Catherine Anne O'Hara (born March 4, 1954) is a Canadian-American actress, writer and comedian. She is well known for her comedy work on SCTV and her roles in the films After Hours (1985), Beetlejuice (1988), Home Alone (1990) and The Nightmare Before Christmas (1993), and also in the mockumentary films written and directed by Christopher Guest, including Waiting for Guffman (1996), Best in Show (2000), A Mighty Wind (2003), and For Your Consideration (2006). She won the Genie Award for Best Supporting Actress for the 1999 film The Life Before This, and received an Emmy Award nomination for the 2010 TV film Temple Grandin.

Early life[edit]

O'Hara was born in Toronto, Ontario, Canada. Born into a large family of Irish descent,[1] she was raised Roman Catholic.[2] She is the sixth of seven children. She attended Burnhamthorpe Collegiate Institute, where she first met Robin Duke, who went on to her own comedy career.

Career[edit]

Catherine started her comedy career in 1974 as a cast member of The Second City in her native Toronto.[3] She was an understudy for Gilda Radner until Radner left for Saturday Night Live.

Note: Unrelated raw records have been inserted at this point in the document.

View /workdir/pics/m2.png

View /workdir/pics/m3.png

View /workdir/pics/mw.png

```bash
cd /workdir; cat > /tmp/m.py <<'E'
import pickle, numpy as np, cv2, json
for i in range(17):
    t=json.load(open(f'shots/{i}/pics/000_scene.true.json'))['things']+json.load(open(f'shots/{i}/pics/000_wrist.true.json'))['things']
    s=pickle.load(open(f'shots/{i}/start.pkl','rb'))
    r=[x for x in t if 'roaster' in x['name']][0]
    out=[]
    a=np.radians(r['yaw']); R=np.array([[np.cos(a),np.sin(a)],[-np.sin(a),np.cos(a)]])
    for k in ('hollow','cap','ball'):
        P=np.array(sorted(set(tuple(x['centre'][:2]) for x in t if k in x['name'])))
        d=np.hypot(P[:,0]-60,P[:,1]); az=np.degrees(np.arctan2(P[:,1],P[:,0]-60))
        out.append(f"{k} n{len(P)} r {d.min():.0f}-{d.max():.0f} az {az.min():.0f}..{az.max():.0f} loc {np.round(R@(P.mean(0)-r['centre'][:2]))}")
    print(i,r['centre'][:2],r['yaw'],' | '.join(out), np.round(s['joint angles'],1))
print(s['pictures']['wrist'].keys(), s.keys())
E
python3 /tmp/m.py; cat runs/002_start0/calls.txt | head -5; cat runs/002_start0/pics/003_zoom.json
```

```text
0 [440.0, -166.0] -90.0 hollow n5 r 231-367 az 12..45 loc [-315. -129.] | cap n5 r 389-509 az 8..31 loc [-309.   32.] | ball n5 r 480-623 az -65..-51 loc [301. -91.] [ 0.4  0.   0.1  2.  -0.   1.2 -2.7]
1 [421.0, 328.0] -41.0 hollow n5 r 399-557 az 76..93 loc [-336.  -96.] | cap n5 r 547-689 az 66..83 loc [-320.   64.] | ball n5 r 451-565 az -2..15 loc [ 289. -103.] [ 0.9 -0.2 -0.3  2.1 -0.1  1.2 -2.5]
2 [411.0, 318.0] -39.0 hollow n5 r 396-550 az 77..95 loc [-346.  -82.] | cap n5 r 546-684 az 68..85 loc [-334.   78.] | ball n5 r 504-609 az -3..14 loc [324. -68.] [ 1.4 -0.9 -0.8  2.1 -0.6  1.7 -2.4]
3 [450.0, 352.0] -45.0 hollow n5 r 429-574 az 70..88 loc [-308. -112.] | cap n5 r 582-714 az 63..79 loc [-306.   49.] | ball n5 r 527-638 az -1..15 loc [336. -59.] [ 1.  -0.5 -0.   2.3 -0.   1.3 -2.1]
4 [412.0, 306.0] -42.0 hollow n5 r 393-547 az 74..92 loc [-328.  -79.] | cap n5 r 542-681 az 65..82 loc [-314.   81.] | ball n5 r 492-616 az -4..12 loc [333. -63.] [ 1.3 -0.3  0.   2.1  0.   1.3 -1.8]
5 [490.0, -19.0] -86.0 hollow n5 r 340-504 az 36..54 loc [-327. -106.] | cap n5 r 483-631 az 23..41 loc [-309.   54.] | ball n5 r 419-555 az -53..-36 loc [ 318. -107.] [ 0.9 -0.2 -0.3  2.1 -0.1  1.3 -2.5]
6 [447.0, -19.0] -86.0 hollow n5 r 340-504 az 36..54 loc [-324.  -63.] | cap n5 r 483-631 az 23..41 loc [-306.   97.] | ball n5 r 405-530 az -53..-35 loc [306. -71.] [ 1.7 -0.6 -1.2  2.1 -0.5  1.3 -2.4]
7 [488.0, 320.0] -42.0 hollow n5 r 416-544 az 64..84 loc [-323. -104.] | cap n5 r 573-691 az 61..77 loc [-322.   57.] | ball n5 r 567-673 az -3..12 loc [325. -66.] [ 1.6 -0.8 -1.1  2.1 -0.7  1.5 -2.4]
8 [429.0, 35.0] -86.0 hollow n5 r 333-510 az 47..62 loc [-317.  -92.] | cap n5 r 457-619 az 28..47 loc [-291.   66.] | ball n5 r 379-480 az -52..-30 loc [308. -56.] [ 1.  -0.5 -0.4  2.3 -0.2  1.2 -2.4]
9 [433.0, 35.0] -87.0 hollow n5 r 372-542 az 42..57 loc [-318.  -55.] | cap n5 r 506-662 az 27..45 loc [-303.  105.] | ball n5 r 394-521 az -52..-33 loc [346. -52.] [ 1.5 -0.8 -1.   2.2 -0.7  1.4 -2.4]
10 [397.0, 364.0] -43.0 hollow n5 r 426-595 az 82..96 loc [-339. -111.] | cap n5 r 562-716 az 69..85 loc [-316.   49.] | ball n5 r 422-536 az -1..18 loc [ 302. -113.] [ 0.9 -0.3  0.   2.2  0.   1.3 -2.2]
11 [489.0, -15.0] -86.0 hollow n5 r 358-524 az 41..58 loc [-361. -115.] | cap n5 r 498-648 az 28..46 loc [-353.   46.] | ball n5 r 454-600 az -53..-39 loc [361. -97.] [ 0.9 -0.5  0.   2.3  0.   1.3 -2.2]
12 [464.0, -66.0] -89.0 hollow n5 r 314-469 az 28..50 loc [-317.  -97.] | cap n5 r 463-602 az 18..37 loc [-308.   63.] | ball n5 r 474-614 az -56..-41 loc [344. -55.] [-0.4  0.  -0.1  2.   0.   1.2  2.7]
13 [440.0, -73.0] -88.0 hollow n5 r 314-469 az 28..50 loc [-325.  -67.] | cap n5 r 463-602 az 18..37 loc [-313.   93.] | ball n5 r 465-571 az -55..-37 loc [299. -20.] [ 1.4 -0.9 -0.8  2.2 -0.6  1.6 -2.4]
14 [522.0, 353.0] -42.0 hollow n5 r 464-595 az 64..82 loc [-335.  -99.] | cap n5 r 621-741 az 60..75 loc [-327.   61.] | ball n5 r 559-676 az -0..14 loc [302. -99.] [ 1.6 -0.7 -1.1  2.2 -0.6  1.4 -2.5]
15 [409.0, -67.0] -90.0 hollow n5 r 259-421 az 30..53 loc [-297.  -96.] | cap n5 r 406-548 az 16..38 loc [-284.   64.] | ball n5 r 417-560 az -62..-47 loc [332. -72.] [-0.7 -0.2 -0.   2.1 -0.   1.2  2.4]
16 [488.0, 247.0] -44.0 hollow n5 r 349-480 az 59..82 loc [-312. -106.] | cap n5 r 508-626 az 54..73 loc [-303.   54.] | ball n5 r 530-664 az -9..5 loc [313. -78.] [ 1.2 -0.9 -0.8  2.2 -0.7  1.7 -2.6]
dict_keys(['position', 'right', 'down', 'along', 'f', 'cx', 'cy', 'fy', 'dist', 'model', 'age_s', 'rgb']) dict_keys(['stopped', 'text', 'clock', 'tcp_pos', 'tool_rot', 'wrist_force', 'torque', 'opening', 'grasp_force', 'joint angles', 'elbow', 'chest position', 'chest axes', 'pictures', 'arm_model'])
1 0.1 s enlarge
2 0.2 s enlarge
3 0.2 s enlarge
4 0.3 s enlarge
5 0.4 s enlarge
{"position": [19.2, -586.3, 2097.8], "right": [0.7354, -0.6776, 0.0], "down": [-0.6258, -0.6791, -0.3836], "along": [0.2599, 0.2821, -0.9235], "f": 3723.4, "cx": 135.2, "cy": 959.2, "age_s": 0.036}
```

Two years later, this theatre troupe created the sketch comedy show SCTV, for which O'Hara became a regular performer. Her memorable characterizations on the show included Las Vegas scorcher Lola Heatherton, buzzer-happy game show contestant Margaret Meehan, raunchy nightclub comedian Dusty Towne, soap opera seductress Sue Ellen, and stage actress Sue Bopper Simpson.

In the late 1970s, O'Hara also provided voice-overs for a number of cartoons, which would continue throughout her career. During a short time in the early 1980s when SCTV was in between network deals, she was hired to replace Ann Risley when Saturday Night Live was being retooled in 1981. However, she quit the show without ever appearing on air, choosing to go back to SCTV when the show signed on with NBC.[4][5] Her SNL position was then given to fellow Canadian Robin Duke, who had also replaced O'Hara for a season on SCTV.

O'Hara began her career on television, apart from SCTV, in the mid-Seventies. She has appeared in the 1976 television film The Rimshots, the children's television series Coming Up Rosie for a year, and television specials, such as Witch's Night Out and Intergalactic Thanksgiving. But it was her performances on SCTV that earned her fame in Canada, which is why she returned to the show, not only as an actress, but as a writer for both SCTV and SCTV Network 90, which earned her an Emmy Award for outstanding writing and two Emmy Award nominations. She also has written for SCTV Channel. O'Hara has appeared in a number of television series and television films, and continues to work in television. During the Nineties, she made guest appearances on Tales from the Crypt, Oh Baby, Morton & Hayes and The Larry Sanders Show. She served as actress and director on Dream On and The Outer Limits, the revival of the Sixties series of the same name. In the past decade, O'Hara has guest-starred on top-rated television series including Six Feet Under and Curb Your Enthusiasm. In May 2008, it was announced that she had signed on to star in the upcoming ABC dramedy Good Behavior.[6] Her role on the 2010 television film Temple Grandin earned her three award nominations: a Primetime Emmy Award, a Satellite Award, and a Screen Actors Guild Award.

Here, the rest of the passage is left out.